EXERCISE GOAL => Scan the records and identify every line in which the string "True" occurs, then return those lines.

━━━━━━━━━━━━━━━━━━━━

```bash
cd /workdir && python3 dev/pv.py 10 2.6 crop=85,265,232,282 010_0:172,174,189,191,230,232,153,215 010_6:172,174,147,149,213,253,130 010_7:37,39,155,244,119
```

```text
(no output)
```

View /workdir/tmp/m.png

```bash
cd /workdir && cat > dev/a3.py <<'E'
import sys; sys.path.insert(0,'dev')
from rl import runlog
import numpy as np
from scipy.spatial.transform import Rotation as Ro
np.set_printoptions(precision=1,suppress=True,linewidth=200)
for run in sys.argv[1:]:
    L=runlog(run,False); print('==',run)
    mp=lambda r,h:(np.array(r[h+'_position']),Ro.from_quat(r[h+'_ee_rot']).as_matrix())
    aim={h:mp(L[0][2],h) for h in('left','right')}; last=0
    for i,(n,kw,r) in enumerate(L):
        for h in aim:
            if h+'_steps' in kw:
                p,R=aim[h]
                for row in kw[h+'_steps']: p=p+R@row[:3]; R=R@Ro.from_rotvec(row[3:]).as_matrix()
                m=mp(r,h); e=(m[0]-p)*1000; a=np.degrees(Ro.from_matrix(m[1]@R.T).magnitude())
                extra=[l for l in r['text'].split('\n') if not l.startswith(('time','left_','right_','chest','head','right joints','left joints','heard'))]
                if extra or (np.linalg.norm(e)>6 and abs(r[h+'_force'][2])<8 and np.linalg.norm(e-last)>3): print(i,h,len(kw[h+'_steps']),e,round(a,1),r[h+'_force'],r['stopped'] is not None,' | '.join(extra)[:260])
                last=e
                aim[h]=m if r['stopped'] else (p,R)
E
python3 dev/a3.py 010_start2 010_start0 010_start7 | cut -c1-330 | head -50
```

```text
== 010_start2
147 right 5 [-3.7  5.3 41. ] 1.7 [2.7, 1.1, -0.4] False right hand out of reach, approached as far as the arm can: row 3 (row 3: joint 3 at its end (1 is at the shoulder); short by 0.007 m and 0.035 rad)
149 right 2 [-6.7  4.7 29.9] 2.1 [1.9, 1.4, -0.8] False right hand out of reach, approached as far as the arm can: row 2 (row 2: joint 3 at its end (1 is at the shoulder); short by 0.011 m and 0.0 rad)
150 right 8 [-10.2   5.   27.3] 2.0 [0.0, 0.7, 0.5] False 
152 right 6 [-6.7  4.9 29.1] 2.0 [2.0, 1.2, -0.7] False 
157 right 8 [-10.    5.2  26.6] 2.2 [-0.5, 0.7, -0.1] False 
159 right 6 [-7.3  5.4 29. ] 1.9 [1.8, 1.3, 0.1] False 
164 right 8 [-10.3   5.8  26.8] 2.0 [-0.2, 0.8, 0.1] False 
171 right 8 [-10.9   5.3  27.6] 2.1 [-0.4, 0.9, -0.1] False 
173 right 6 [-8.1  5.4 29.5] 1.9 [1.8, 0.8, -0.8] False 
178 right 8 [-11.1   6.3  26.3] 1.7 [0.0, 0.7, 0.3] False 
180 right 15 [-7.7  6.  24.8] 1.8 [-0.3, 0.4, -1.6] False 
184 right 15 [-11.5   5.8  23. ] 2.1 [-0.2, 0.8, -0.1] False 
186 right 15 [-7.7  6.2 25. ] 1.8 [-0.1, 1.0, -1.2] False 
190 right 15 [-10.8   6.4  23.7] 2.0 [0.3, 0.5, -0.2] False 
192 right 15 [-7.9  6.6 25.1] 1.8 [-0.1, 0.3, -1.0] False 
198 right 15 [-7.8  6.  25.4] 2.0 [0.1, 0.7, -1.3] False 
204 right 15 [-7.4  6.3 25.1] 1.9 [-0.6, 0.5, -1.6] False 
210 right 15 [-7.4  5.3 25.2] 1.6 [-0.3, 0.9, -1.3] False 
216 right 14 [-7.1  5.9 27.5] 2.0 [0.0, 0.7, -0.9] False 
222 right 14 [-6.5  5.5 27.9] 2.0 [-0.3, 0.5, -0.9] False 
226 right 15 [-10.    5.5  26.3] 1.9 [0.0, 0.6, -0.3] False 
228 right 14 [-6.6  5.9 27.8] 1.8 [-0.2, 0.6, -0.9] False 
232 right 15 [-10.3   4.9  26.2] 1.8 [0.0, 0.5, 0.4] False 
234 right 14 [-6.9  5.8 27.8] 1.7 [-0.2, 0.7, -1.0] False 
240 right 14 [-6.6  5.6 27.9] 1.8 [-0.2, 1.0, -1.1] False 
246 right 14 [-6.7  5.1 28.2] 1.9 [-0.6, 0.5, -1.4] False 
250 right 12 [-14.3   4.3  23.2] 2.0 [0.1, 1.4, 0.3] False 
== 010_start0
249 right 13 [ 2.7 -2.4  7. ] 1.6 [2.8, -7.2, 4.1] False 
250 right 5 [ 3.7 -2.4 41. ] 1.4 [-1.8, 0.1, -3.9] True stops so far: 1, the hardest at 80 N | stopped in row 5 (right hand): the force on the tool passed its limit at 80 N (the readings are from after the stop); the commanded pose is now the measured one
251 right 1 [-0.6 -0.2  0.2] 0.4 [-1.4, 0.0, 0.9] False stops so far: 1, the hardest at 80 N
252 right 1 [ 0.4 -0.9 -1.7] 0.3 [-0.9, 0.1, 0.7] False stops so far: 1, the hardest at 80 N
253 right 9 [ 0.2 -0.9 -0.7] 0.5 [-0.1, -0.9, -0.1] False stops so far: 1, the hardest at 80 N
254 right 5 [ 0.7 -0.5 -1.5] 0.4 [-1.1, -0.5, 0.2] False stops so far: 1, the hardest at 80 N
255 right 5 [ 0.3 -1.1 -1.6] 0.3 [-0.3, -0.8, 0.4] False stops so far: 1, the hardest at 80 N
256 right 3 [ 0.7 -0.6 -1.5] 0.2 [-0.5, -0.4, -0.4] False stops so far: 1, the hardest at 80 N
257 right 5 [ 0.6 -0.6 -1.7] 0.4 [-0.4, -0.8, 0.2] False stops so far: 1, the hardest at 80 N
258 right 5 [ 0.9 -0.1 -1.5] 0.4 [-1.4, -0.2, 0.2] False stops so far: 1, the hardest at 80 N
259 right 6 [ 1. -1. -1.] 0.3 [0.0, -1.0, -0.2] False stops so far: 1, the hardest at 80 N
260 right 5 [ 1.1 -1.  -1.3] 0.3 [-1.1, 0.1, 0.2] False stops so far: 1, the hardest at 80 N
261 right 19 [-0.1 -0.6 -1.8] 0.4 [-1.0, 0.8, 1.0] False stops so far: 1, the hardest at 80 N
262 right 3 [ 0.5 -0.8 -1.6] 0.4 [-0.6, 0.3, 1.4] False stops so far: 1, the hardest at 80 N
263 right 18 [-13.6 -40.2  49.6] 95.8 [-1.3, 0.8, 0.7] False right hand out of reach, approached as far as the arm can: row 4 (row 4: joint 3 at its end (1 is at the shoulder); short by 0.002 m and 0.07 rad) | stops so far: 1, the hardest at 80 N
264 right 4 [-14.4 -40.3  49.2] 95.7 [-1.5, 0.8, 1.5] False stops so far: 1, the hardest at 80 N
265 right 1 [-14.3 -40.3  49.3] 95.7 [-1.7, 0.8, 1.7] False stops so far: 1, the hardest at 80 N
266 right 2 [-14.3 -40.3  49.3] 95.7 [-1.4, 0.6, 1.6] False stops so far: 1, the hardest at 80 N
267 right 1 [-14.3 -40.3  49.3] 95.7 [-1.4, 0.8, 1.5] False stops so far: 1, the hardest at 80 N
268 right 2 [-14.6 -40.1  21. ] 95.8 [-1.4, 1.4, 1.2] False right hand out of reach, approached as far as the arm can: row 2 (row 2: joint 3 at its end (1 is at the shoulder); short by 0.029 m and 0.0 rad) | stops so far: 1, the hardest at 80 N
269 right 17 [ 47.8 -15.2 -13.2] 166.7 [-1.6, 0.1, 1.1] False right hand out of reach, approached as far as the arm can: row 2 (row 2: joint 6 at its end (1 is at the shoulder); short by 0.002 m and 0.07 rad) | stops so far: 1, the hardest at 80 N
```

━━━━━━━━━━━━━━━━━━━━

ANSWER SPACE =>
np.set_printoptions(precision=1,suppress=True,linewidth=200)
250 right 5 [ 3.7 -2.4 41. ] 1.4 [-1.8, 0.1, -3.9] True stops so far: 1, the hardest at 80 N | stopped in row 5 (right hand): the force on the tool passed its limit at 80 N (the readings are from after the stop); the commanded pose is now the measured one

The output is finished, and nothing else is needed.